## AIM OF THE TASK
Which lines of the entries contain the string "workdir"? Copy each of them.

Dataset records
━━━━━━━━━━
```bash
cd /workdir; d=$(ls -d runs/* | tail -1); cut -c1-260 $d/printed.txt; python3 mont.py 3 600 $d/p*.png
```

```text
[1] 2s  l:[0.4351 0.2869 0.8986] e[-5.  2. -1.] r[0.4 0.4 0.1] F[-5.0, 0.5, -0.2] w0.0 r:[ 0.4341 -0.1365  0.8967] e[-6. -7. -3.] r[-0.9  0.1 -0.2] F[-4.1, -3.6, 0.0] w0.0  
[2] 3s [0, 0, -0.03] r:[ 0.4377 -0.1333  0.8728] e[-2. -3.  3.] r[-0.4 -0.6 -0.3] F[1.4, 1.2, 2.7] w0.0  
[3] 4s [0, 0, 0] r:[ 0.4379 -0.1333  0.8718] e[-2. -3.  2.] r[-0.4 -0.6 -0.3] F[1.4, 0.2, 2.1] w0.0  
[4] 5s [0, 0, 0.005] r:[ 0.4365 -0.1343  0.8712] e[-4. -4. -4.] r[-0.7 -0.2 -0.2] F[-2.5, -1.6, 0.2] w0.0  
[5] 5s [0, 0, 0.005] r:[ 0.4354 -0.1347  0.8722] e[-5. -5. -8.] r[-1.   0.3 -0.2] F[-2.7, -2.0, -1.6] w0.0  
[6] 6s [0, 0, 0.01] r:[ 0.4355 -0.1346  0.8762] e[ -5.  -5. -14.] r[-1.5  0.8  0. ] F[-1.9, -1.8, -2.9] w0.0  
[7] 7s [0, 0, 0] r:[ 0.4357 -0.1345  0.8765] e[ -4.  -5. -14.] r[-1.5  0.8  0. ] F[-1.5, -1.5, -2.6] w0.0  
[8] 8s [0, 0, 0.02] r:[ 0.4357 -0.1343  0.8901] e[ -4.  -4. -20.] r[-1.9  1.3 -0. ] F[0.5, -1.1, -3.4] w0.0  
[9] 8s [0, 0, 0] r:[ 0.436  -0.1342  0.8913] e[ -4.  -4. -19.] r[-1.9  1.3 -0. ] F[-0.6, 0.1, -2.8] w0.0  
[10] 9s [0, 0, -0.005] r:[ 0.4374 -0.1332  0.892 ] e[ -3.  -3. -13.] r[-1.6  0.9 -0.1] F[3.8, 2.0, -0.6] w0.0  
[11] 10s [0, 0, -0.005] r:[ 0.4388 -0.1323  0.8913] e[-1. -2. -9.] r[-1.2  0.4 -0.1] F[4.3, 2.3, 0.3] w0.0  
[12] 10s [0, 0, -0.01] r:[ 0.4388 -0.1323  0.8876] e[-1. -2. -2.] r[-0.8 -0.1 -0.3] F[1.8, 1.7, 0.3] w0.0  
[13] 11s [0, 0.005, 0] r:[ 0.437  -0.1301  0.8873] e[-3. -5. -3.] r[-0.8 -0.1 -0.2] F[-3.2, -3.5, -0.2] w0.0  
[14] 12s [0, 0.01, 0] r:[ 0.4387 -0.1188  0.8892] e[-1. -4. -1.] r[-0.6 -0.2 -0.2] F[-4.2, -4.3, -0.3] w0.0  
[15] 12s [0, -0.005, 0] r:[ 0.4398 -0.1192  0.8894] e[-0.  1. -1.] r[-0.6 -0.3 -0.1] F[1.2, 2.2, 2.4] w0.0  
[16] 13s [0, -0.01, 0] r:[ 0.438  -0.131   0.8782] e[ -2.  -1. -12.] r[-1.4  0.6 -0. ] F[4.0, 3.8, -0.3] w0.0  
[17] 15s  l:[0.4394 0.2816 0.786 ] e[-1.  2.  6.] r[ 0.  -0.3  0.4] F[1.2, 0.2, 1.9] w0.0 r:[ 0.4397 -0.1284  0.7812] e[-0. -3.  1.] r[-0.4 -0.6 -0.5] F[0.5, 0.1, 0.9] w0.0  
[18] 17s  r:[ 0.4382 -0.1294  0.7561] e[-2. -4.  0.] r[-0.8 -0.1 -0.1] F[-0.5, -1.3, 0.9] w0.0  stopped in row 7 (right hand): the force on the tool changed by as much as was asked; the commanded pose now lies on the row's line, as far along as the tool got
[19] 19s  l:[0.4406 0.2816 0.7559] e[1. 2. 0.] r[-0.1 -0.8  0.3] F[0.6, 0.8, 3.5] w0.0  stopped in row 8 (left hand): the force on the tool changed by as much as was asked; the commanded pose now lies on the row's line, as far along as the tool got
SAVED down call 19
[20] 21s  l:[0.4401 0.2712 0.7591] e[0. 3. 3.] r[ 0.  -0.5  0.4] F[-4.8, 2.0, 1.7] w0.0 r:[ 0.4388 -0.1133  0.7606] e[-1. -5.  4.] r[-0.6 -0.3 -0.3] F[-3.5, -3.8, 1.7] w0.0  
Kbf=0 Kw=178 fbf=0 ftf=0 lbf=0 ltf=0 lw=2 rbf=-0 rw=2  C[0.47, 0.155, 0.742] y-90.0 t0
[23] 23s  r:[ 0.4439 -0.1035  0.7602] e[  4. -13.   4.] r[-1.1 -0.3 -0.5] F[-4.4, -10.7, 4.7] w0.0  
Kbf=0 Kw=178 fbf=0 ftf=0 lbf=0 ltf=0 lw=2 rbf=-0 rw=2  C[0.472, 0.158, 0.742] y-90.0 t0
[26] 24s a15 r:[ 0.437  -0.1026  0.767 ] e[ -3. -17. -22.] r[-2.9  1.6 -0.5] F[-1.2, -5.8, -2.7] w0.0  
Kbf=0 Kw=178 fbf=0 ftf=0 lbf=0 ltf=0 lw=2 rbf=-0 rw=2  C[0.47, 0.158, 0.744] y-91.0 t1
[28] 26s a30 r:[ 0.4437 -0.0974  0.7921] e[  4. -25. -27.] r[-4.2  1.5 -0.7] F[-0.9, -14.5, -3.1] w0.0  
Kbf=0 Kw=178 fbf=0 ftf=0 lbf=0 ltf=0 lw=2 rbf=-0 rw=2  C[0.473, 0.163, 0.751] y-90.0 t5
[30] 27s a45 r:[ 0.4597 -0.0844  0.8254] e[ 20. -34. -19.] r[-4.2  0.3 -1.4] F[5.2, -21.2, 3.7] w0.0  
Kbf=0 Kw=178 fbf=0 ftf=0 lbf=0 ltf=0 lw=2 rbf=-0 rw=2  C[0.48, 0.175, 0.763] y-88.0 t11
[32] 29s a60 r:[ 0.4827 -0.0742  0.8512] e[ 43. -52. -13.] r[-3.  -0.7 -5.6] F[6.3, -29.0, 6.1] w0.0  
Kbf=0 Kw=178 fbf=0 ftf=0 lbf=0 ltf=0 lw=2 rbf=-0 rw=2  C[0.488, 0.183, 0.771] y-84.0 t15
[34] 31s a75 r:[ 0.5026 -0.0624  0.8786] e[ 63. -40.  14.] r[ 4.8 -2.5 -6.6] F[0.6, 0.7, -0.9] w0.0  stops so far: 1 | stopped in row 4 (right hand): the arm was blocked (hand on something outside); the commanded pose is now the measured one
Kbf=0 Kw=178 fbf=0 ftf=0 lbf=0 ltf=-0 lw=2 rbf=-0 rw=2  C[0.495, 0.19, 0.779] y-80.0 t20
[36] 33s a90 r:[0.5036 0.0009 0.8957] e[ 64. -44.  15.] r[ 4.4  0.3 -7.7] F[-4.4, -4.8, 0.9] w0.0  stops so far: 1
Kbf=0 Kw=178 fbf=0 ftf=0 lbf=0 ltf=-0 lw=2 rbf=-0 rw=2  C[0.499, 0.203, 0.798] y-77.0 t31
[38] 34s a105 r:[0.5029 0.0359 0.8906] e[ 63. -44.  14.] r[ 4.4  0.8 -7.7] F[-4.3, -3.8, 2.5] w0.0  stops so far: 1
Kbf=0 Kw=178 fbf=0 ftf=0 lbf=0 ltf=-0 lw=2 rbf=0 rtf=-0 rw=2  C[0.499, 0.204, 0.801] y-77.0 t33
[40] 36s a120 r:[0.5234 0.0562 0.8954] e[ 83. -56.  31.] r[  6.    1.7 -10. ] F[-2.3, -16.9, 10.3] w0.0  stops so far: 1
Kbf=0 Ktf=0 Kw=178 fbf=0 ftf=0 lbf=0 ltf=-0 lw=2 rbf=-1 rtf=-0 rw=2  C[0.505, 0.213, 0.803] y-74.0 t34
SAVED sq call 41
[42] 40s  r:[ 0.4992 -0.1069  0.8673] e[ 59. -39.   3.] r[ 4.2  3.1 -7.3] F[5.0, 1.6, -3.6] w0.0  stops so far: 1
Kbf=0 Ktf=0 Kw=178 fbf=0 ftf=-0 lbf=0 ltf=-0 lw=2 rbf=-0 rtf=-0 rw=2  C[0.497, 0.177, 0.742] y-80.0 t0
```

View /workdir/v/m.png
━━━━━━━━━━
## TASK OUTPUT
cd /workdir; d=$(ls -d runs/* | tail -1); cut -c1-260 $d/printed.txt; python3 mont.py 3 600 $d/p*.png
View /workdir/v/m.png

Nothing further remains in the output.